Владимир Бабурин: Но все-таки какой-то шаг к экуменизму был сделан на минувшей неделе, когда приход в Баре итальянском был передан Русской Православной Церкви. Я просто один раз встречался с отцом Владимиром Кучумовым, который настоятель этого прихода, и он сказал: «Вы знаете, с какой потрясающей терпимостью монахи-доминиканцы относятся к нашим паломникам. Им было как-то неудобно, ну, даже случайным. Ну, ясно, что это никакие не паломники, а просто любопытствующие». Вот чего, на мой взгляд, очень не хватает сегодня Русской Православной Церкви, я в прошлом году проехал на машине со своим другом, который человек искренне верующий (он давно не живет в России, живет в Америке), все Золотое кольцо. И сколько раз мы встречались с очень враждебным отношением, типа: «А че пришли-то?»
Отец Александр Борисов: Ну, это какая-то, знаете, незрелость, это какое-то восприятие людей, которые вроде по годам взрослые, а психологически еще дети. Вот как для детей свойственно бояться чужих, вот папу и маму они знают, тетка пришла – тоже хорошо, а соседка или незнакомый человек – сразу боятся, пугаются, вот такая детская реакция и у нас. Эти люди же, они еще дети, они пришли в церковь совсем недавно и к Евангелию тоже. Когда они уже окрепнут, не будут бояться чужих, понимать, что скорее, наоборот, с ними нужно общаться, что-то важно им из своего опыта сказать, тогда будет и другое отношение. Кстати, очень хорошо, что вы вспомнили святителя Николая, он как раз издавна является покровителем экуменизма, потому что он прославлен был на Востоке, а мощи его – на Западе, и как раз с Востока на Запад и западные христиане, и восточные его почитают, причем восточные в большей мере, даже молятся ему вообще не христиане, и китайцы, и мусульмане.
Владимир Бабурин: Кстати, и доминиканцы, в частности, и католики в целом это признают.
Отец Александр Борисов: Так что святитель Николай, как раз его жизнь и судьба, и уже после его смерти почитание как раз является ярким примером, каким должно быть отношение христиан друг к другу.

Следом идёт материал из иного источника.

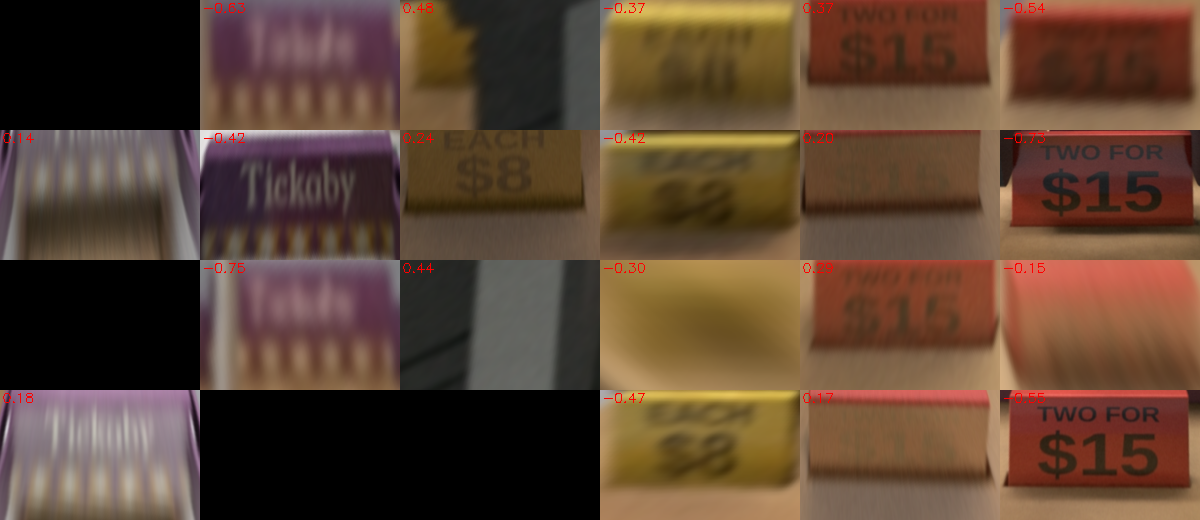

Владимир Бабурин: Это был последний вопрос. И сейчас у журналистов есть по несколько секунд буквально, чтобы сформулировать, что же было самым главным, самым интересным в этой почти часовой беседе с протоиреем Александром Борисовым, настоятелем Храма Космы и Дамиана в Москве. Виктор Тимошенко, пожалуйста.
Виктор Тимошенко: Меня просто поразил отец Александр своей добротой, своим вниманием. А сейчас у меня просто праздник духа.
Отец Александр Борисов: Спасибо.
Владимир Бабурин: Дмитрий Беломестнов…
Дмитрий Беломестнов: Я хочу присоединиться к словам Виктора. И во-вторых, я человек не религиозный, но то, что говорит отец Александр, очень полезно мне и, наверное, другим людям для понимания того, чем живут сограждане, которые веруют, которые ходят в церковь.
Владимир Бабурин: И я закончу. Мы достаточно давно с отцом Александром знакомы, еще с тех пор, как он был депутатом Московского совета. Знаете, мне, как всегда в этой программе, не хватило времени. Спасибо, что пришли.